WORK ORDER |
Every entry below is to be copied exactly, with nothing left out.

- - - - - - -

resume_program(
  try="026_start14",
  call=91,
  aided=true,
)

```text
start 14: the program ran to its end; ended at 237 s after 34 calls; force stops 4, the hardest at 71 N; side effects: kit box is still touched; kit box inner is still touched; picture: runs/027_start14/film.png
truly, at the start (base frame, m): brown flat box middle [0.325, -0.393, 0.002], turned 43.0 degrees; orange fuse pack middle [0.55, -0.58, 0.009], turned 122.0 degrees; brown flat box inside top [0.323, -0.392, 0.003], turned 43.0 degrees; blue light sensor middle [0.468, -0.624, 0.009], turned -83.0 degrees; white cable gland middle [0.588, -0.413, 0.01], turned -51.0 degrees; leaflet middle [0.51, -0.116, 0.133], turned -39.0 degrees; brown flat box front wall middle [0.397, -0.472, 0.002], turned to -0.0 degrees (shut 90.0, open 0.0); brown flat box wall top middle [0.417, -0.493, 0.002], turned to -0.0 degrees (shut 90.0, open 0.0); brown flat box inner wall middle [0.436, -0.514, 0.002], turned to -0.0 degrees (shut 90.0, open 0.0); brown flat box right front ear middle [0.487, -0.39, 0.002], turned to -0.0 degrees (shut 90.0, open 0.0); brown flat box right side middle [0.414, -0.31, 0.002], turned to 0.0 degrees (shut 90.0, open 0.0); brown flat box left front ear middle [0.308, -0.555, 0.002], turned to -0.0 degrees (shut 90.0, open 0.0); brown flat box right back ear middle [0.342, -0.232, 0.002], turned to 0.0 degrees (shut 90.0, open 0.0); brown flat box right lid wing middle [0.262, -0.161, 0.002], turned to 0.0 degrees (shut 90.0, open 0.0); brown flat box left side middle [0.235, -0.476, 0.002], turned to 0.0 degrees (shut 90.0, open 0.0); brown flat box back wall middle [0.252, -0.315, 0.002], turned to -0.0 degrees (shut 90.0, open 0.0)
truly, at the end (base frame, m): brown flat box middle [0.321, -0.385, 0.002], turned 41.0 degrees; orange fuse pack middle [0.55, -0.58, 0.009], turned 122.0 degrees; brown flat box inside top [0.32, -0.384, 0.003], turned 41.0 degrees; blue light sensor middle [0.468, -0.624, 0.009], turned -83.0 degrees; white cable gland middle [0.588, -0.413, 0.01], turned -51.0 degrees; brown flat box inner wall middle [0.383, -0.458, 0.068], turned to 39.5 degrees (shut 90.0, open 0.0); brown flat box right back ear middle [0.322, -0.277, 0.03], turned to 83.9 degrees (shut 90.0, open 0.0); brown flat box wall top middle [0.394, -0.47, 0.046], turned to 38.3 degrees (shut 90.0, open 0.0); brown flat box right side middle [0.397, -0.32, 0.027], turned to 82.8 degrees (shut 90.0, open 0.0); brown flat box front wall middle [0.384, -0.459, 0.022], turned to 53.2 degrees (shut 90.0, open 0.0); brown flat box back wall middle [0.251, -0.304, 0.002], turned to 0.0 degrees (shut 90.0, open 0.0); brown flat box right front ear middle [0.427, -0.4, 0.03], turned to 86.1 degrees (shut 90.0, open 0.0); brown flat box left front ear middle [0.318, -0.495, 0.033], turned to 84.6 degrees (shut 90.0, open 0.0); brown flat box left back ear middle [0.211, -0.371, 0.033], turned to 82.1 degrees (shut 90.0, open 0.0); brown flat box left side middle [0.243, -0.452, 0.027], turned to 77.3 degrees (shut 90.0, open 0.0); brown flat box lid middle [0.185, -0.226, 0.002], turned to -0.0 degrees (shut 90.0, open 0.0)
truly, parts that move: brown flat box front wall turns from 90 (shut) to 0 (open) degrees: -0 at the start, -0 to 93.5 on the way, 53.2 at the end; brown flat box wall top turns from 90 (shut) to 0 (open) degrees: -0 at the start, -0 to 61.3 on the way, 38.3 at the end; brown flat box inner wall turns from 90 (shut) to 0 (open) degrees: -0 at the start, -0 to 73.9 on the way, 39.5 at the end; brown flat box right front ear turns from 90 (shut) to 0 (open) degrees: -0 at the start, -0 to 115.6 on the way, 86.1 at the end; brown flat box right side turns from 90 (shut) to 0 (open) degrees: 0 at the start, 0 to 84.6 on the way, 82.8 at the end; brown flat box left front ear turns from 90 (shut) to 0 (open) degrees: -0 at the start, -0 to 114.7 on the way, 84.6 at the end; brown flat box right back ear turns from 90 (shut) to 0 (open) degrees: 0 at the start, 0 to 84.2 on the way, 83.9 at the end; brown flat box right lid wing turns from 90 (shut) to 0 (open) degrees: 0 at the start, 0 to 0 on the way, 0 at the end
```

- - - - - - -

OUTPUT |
resume_program(
  try="026_start14",
  call=91,
  aided=true,
)

```text
start 14: the program ran to its end; ended at 237 s after 34 calls; force stops 4, the hardest at 71 N; side effects: kit box is still touched; kit box inner is still touched; picture: runs/027_start14/film.png
truly, at the start (base frame, m): brown flat box middle [0.325, -0.393, 0.002], turned 43.0 degrees; orange fuse pack middle [0.55, -0.58, 0.009], turned 122.0 degrees; brown flat box inside top [0.323, -0.392, 0.003], turned 43.0 degrees; blue light sensor middle [0.468, -0.624, 0.009], turned -83.0 degrees; white cable gland middle [0.588, -0.413, 0.01], turned -51.0 degrees; leaflet middle [0.51, -0.116, 0.133], turned -39.0 degrees; brown flat box front wall middle [0.397, -0.472, 0.002], turned to -0.0 degrees (shut 90.0, open 0.0); brown flat box wall top middle [0.417, -0.493, 0.002], turned to -0.0 degrees (shut 90.0, open 0.0); brown flat box inner wall middle [0.436, -0.514, 0.002], turned to -0.0 degrees (shut 90.0, open 0.0); brown flat box right front ear middle [0.487, -0.39, 0.002], turned to -0.0 degrees (shut 90.0, open 0.0); brown flat box right side middle [0.414, -0.31, 0.002], turned to 0.0 degrees (shut 90.0, open 0.0); brown flat box left front ear middle [0.308, -0.555, 0.002], turned to -0.0 degrees (shut 90.0, open 0.0); brown flat box right back ear middle [0.342, -0.232, 0.002], turned to 0.0 degrees (shut 90.0, open 0.0); brown flat box right lid wing middle [0.262, -0.161, 0.002], turned to 0.0 degrees (shut 90.0, open 0.0); brown flat box left side middle [0.235, -0.476, 0.002], turned to 0.0 degrees (shut 90.0, open 0.0); brown flat box back wall middle [0.252, -0.315, 0.002], turned to -0.0 degrees (shut 90.0, open 0.0)
truly, at the end (base frame, m): brown flat box middle [0.321, -0.385, 0.002], turned 41.0 degrees; orange fuse pack middle [0.55, -0.58, 0.009], turned 122.0 degrees; brown flat box inside top [0.32, -0.384, 0.003], turned 41.0 degrees; blue light sensor middle [0.468, -0.624, 0.009], turned -83.0 degrees; white cable gland middle [0.588, -0.413, 0.01], turned -51.0 degrees; brown flat box inner wall middle [0.383, -0.458, 0.068], turned to 39.5 degrees (shut 90.0, open 0.0); brown flat box right back ear middle [0.322, -0.277, 0.03], turned to 83.9 degrees (shut 90.0, open 0.0); brown flat box wall top middle [0.394, -0.47, 0.046], turned to 38.3 degrees (shut 90.0, open 0.0); brown flat box right side middle [0.397, -0.32, 0.027], turned to 82.8 degrees (shut 90.0, open 0.0); brown flat box front wall middle [0.384, -0.459, 0.022], turned to 53.2 degrees (shut 90.0, open 0.0); brown flat box back wall middle [0.251, -0.304, 0.002], turned to 0.0 degrees (shut 90.0, open 0.0); brown flat box right front ear middle [0.427, -0.4, 0.03], turned to 86.1 degrees (shut 90.0, open 0.0); brown flat box left front ear middle [0.318, -0.495, 0.033], turned to 84.6 degrees (shut 90.0, open 0.0); brown flat box left back ear middle [0.211, -0.371, 0.033], turned to 82.1 degrees (shut 90.0, open 0.0); brown flat box left side middle [0.243, -0.452, 0.027], turned to 77.3 degrees (shut 90.0, open 0.0); brown flat box lid middle [0.185, -0.226, 0.002], turned to -0.0 degrees (shut 90.0, open 0.0)
truly, parts that move: brown flat box front wall turns from 90 (shut) to 0 (open) degrees: -0 at the start, -0 to 93.5 on the way, 53.2 at the end; brown flat box wall top turns from 90 (shut) to 0 (open) degrees: -0 at the start, -0 to 61.3 on the way, 38.3 at the end; brown flat box inner wall turns from 90 (shut) to 0 (open) degrees: -0 at the start, -0 to 73.9 on the way, 39.5 at the end; brown flat box right front ear turns from 90 (shut) to 0 (open) degrees: -0 at the start, -0 to 115.6 on the way, 86.1 at the end; brown flat box right side turns from 90 (shut) to 0 (open) degrees: 0 at the start, 0 to 84.6 on the way, 82.8 at the end; brown flat box left front ear turns from 90 (shut) to 0 (open) degrees: -0 at the start, -0 to 114.7 on the way, 84.6 at the end; brown flat box right back ear turns from 90 (shut) to 0 (open) degrees: 0 at the start, 0 to 84.2 on the way, 83.9 at the end; brown flat box right lid wing turns from 90 (shut) to 0 (open) degrees: 0 at the start, 0 to 0 on the way, 0 at the end
```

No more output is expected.